Math factors game - who can write the most elegant solution?

Question

Here's a fun exercise.

http://www.hughchou.org/hugh/grid_game.cgi?CLEAR

Who can write the most elegant yet performant code to win this game? My solution is in C/C++.

#include<vector>
#include<iostream>
#include<fstream>

#define N 64

std::vector<int> numbers(N+1);

void init()
{
    for(int i = 0; i < N+1; ++i)
     numbers[i] = 1;
}

int getbest()
{
    int max_difference = -9999999;
    int best_number = -1;

    for(int i = 1; i <= N; ++i)
    {
     // if the number is available for choosing, check how many points it's worth
     if(numbers[i])
     {
      int sum_factors = 0;

      for(int j = 1; j < i; ++j)
      {
       if(numbers[j] && i%j == 0)
        sum_factors += j;
      }

      // if we found any factors
      if(sum_factors != 0 && (i - sum_factors) > max_difference)
      {
       max_difference = i - sum_factors;
       best_number = i;
      }
     }
    }

    std::cout<<"max difference: "<<max_difference<<"\n";
    std::cout<<"best choice: "<<best_number<<"\n";

    for(int i = 1; i < best_number; ++i)
    {
     if(best_number % i == 0)
      numbers[i] = 0;
    }

    return best_number;
}

int main()
{
    init();

    int n;
    do
    {
     n = getbest();
    } while(n != -1);
}

Answer 1

Your code will be more efficient if you start from the biggest number, and also zero out the numbers picked, not just their factors.
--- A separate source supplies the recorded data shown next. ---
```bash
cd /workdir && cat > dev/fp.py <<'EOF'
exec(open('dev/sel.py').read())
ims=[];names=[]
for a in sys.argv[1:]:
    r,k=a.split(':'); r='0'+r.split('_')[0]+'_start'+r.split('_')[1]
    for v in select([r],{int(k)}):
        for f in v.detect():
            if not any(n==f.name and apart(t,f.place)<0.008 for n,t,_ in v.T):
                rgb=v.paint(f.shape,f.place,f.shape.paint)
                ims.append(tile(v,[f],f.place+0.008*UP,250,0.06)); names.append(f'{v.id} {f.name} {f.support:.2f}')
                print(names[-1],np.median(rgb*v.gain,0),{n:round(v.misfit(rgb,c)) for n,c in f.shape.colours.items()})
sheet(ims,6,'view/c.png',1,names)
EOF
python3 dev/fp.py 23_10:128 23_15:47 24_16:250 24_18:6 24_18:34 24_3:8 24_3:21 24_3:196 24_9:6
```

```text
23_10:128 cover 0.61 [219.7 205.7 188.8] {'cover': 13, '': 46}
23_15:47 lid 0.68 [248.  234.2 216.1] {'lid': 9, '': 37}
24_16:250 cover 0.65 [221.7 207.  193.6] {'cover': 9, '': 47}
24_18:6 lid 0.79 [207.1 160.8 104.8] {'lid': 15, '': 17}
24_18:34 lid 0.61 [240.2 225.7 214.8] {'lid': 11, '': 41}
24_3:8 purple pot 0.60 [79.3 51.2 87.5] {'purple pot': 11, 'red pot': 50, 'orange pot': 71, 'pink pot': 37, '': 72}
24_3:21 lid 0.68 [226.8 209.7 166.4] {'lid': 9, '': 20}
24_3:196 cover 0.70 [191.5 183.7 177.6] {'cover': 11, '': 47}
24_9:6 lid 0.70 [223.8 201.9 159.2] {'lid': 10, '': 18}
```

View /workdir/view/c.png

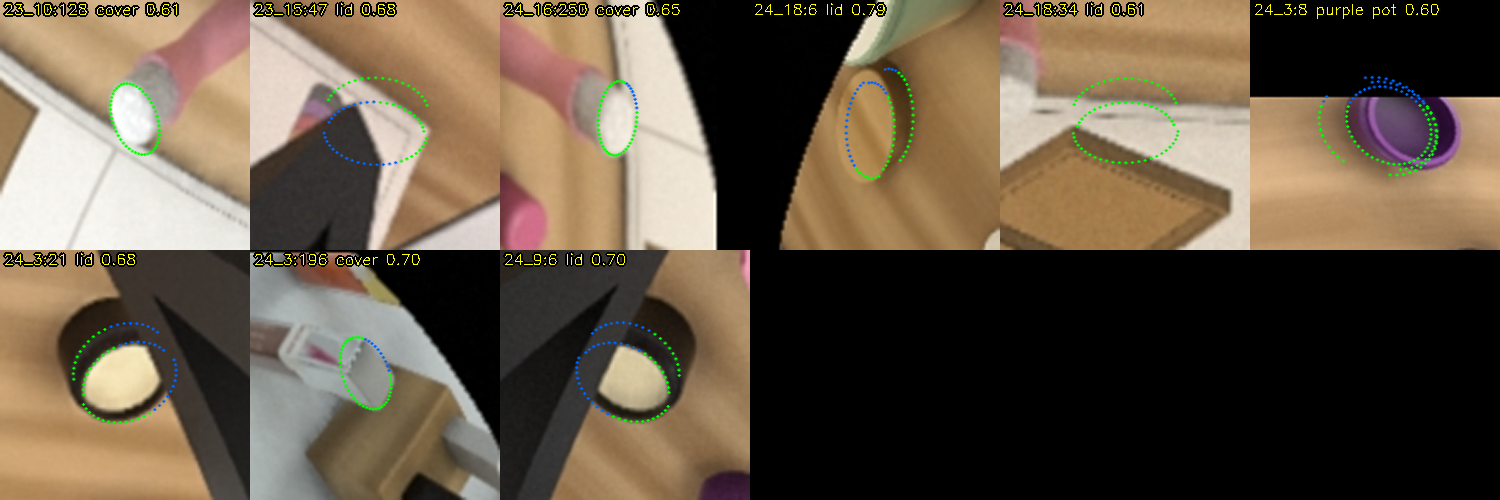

Also, I'm not convinced that picking the optimum number in a turn will result in optimum gameplay.

Answer 2

A quick Common Lisp version:

;;; helpers                                                                                                          

(defun list-range (start end &optional (step 1))
  "Makes a list from start (inclusive) to end (exclusive)."
  (labels ((lr-h (z acc)
             (if (>= z end)
                 (nreverse acc)
                 (lr-h (+ z step) (cons z acc)))))
    (lr-h start ())))

(defun remove-list (r-liste liste)
  "Returns a list where all elements in r-liste are removed from liste."
  (if r-liste
      (remove-list (cdr r-liste) (remove (car r-liste) liste))
      liste))

;;; calculations

(defun faktoren (zahl verfuegbare-tests)
  "Returns the list of zahl's factors that are in verfuegbare-tests."
  (labels ((f-h (tests max acc)
             (cond ((or (not (car tests))
                        (> (car tests) max))
                    acc)
                   ((integerp (/ zahl (car tests)))
                    (f-h (cdr tests) max (cons (car tests) acc)))
                   (t
                    (f-h (cdr tests) max acc)))))
    (f-h verfuegbare-tests (/ zahl 2) ())))

(defun faktoren-summe (zahl verfuegbare-tests)
  (reduce #'+ (faktoren zahl verfuegbare-tests)))

(defun beste-zahl (liste)
  (let ((v-liste (remove-if #'(lambda (x) (zerop (faktoren-summe x liste))) liste)))
    (if v-liste
        (reduce #'(lambda (a b)
                    (if (> (- a (faktoren-summe a liste))
                           (- b (faktoren-summe b liste)))
                        a
                        b))
                v-liste)
        nil)))

;;; main loop                                                                                                        

(defun hugh ()
  (labels ((h-h (liste)
             (when liste
               (let ((b (beste-zahl liste)))
                 (format t "Best: ~a~%" b)
                 (if b
                     (h-h (remove-list (cons b (faktoren b liste))
                                       liste))
                     t)))))
    (h-h (list-range 1 65))))

Answer 3

Every move clears at least two numbers, more like 3-4 including then-invalidated choices (a first move of "61" seems ideal, and reduces the number of available valid moves by 18). I expect the entire state space to be smaller than 10^15, significantly smaller with even simple pruning. This game can be Solved in reasonably small run time, so the optimal-performing solution would probably just be a state table with responses to the <10^7 possible branches of the the tree. Not very elegant, though.